Companies wouldn’t put their precious image in the hands of amateurs without a good reason. Rather than viewing a half-dozen agency pitches, user-generated ads give the marketing department thousands of ideas to sift through, as well as creating buzz around their product within the target demographic long before the ad even airs.
By tapping into Generation C’s desire to create and giving them a chance to deliver their work to a global audience, companies are creating content-based networks around their products. Freestyle, a California company that makes watches for surfers, devotes a portion of their site to something called F-Style, where customers can upload and share videos and pictures of users and their friends “doing your Freestyle thing—whether it’s surfing, skating, boarding, music, or art.” The company pitches a monthly theme and entrants can win cash and product prizes for their entries. The F-Style network allows users to connect via content over shared experiences, and, Freestyle hopes, their product.
The site also gives Freestyle executives a chance to scout the best of Gen C talent when recruiting athletes to sponsor. “I’m getting movies from 13-year-old kids these days—that’s how kids get sponsored,” says Freestyle marketing director Chad Labass. “They can send us info about themselves and that’s great, but when you see a video of them actually doing it, you see that hey, this is something special.”
However, companies know they can’t keep counting on the best of Generation C’s creativity forever. The next “C” in Generation C’s future, according to digital trend site Trendwatching.com, is “cash.” When Google bought YouTube for $1.65 billion in 2006, the question on everyone’s lips was: How do you expect to make money from something that doesn’t cost its users anything? But business and technical models are shifting to account for the fact that content creators are the same people who consume that content. To cultivate and snag top Gen C talent, sites like Revver are testing pay models that reward the best and most popular content they host.
With its user-friendly digital video interface, Revver hopes to create a quality content network by pairing videos with relevant ads and sharing revenue with the creator 50/50. Revver recently negotiated a mobile video-delivery deal with Verizon Wireless and announced that it will cut creators in on profits when their videos are downloaded to phones.
A recent Revver success story shows how much a clever Generation C concept can stand to make. A popular viral video showing the explosive effects of combining Diet Coke with Mentos raked in more than $35,000 for its two creators, several TV appearances, and a deal with Coca-Cola and Mentos after more than 7.5 million online views.

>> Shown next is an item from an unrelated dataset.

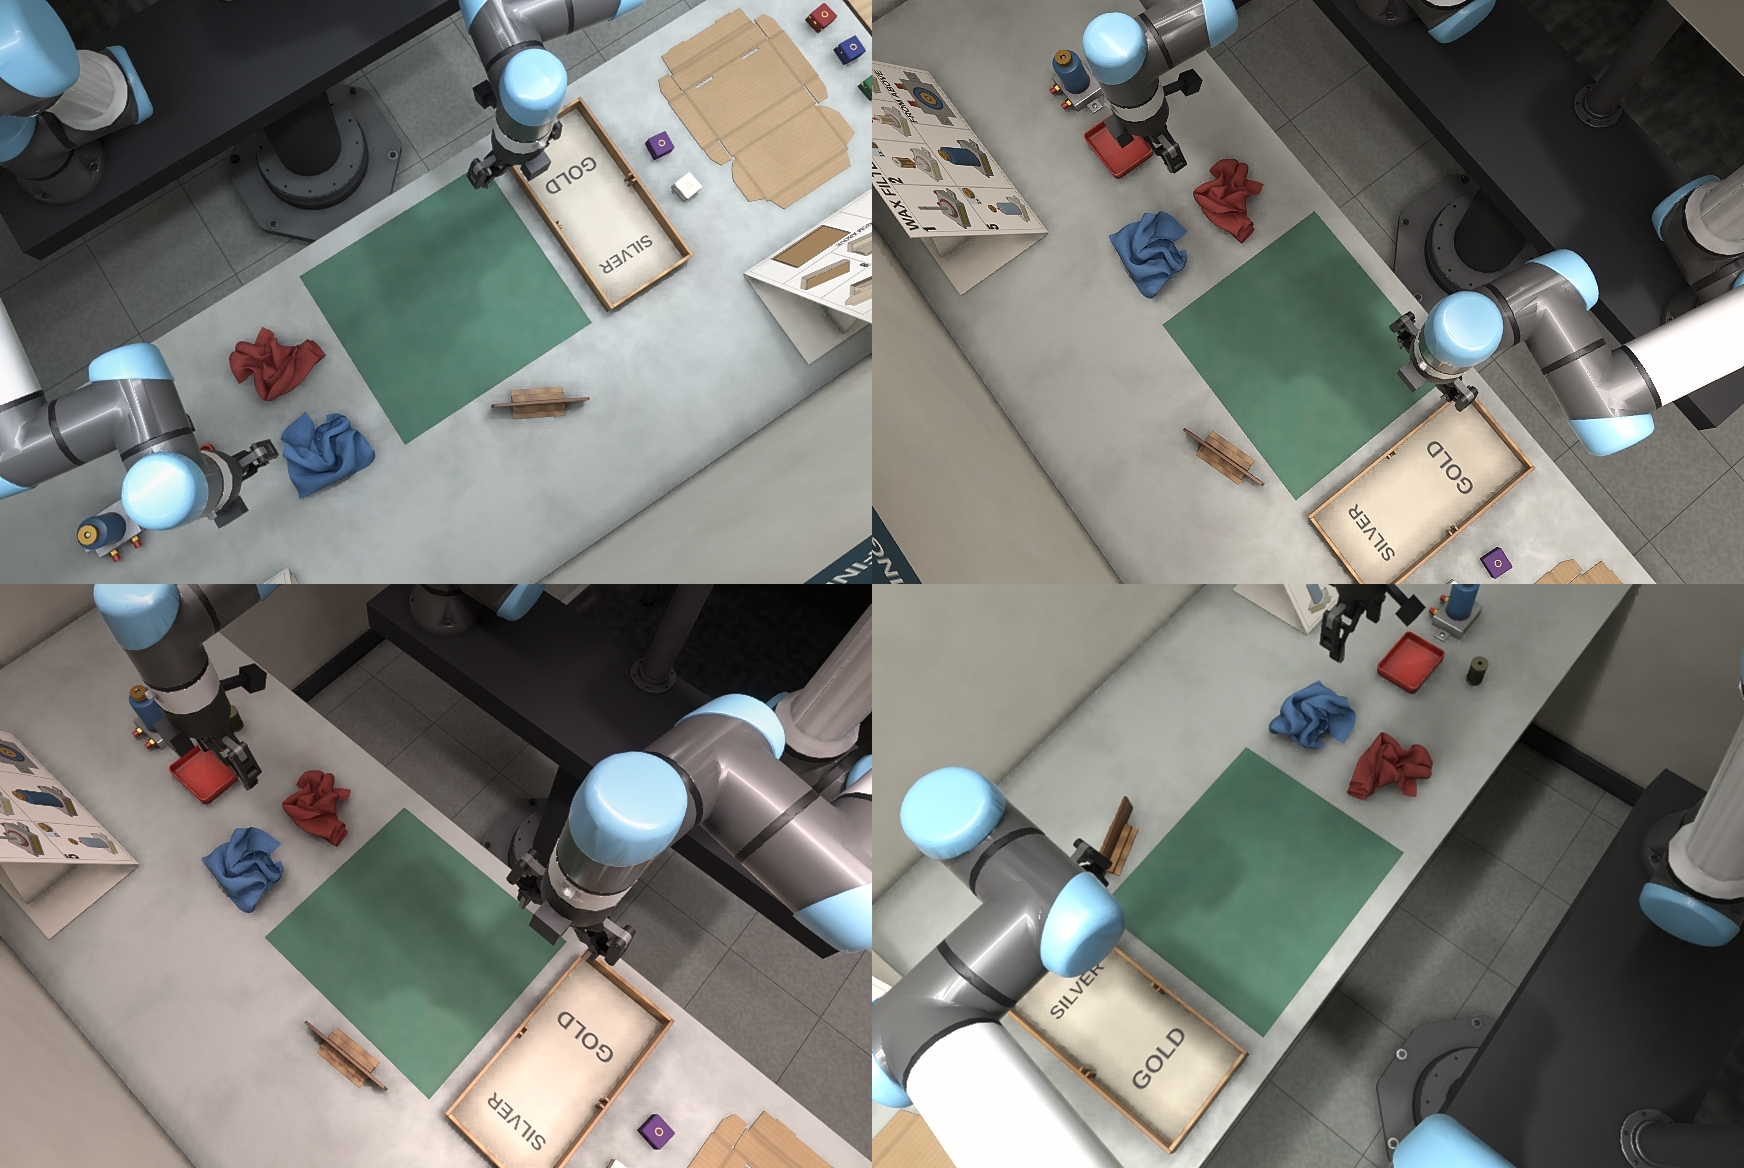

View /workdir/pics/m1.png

Connecting with Generation C
Keeping up with Generation C isn’t easy. They’re empowered by their creative control and are setting the pace and tone for the way content is developed and deployed. To them, content doesn’t just have entertainment or information value—it’s social, it’s personal, and it’s their lifestyle.
Going forward, advertisers and traditional media companies looking to reach this dynamic demographic will have to find ways to fit themselves into content that’s beyond their creative control. “It’s about providing context to the content,” Dew says.
The interactivity of the web is the perfect place for users and creators to come together and find a common vision. For instance, Apple and Nokia are among the many big-name technology companies that host message boards and blogs for users to post their ideas about features and improvements they’d like to see in upcoming products.